Top dollar Texas cops
Copyright 2006 The Houston Chronicle Publishing Company
HOUSTON, Texas — Arresting drunken drivers and securing their conviction is a laudable police goal, but it appears some Houston police officers have received extraordinarily large overtime payments for off-duty court appearances. The practice raises questions about HPD's management of scarce law enforcement resources and department policies that may have encouraged wasteful expenditures.

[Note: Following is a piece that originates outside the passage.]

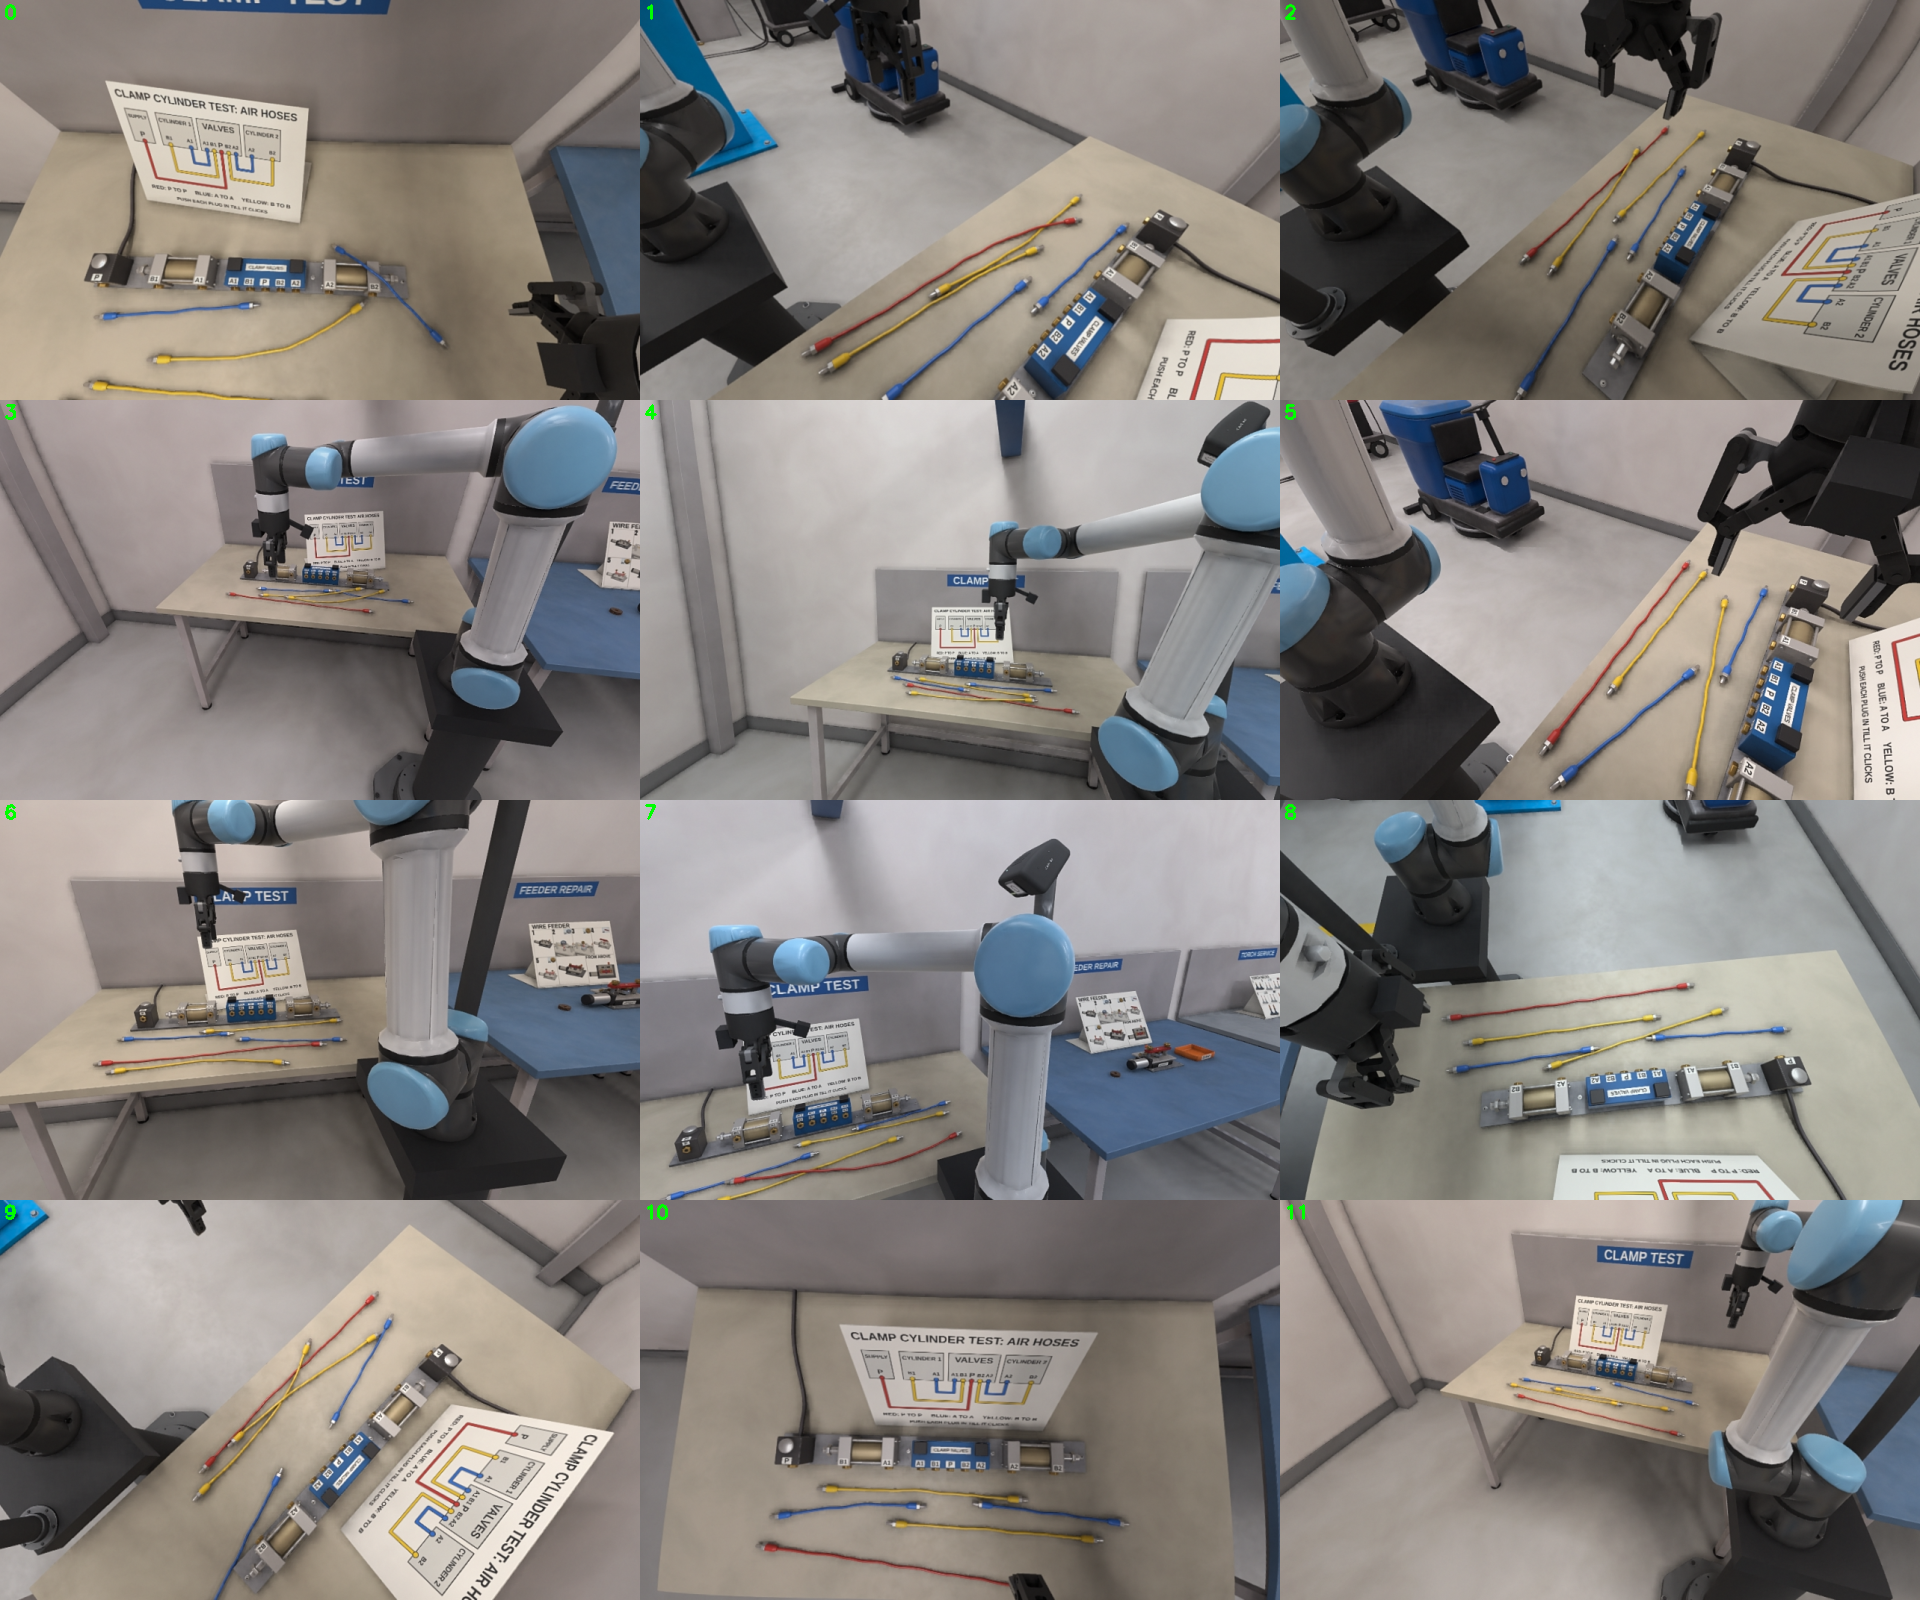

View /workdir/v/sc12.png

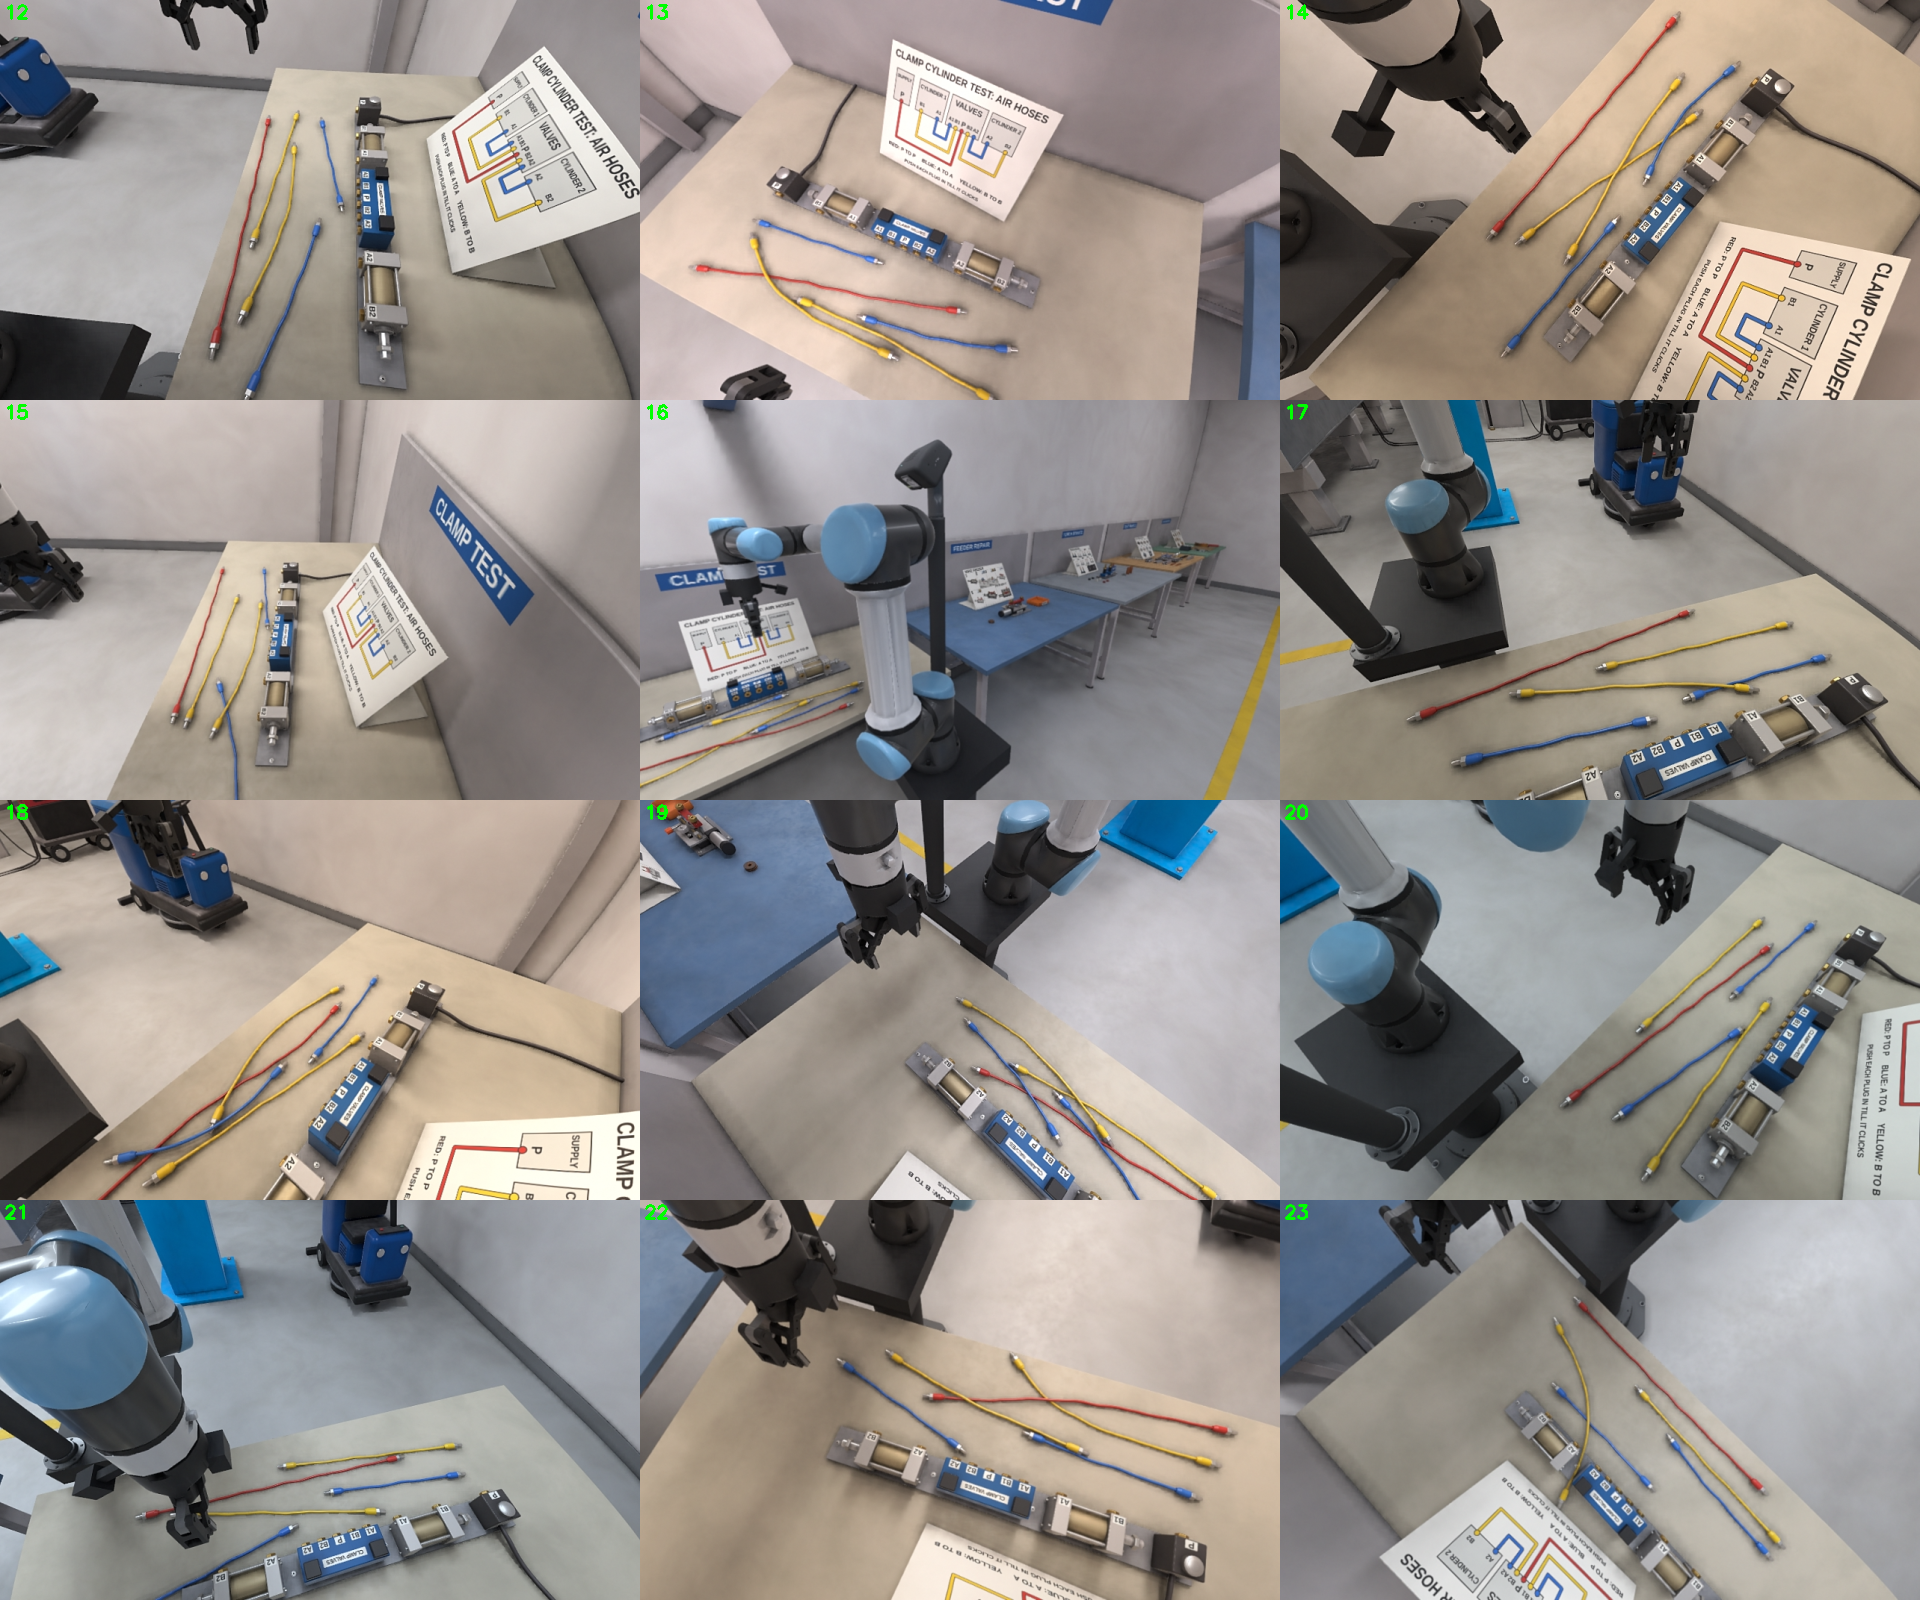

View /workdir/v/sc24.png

As reported by the Chronicle's Matt Stiles and Steve McVicker, Senior Houston police officer William Lindsey, a member of the HPD DWI task force, received more than $100,000 in overtime last year, giving him a total income of $172,000, higher than the city salary of Mayor Bill White and only slightly less than HPD Chief Harold Hurtt. Lindsey's overtime for 2005 is nearly half that of the $300,000-plus total paid to eight other DWI task force members. The veteran officer also racked up substantial totals for the previous two years. He was suspended for 15 days in 1990 for filing inaccurate overtime claims.
The figures raise concerns that some officers might be working so many hours that exhaustion may lower their ability to do their job safely. DWI task force members work evenings and early mornings when drunken driving most frequently occurs. They receive overtime for daytime court appearances after their regular shifts. HPD officials did not explain why Lindsey's overtime totals were so much higher than his colleagues.
According to the Chronicle investigation, several Houston police procedures have contributed to the large overtime billings. Unlike the Texas Department of Public Safety, which trains all troopers in DWI-related arrest procedures, such as administration of breathalyzers and sobriety tests, HPD only trains DWI task force members in these techniques. While DPS generally uses only one officer for a drunken driving arrest, HPD tends to involve more personnel in arrests and subsequent testimony in court, resulting in higher overtime totals.
While officers defend the practices as necessary to put drunken drivers in jail, the number of DWI arrests by HPD officers has declined by nearly half in past decades from a peak of 12,600 in 1985. Defense attorneys who represent drunken drivers contend that the task force officers are gaming the system to rake in big bucks for sitting in court. "These guys are like small-town speed traps," DWI lawyer Sam Adamo told the Chronicle. While other officers work off-duty security jobs, "these guys don't have to, because they're making so much money coming down to the courthouse."
Chief Hurtt says the high overtime totals are unavoidable because of understaffing in the police department. Perhaps that's so, but when the HPD indians are making almost as much as the chief for sitting in court, a financial sobriety test of DWI task force policies and procedures is in order.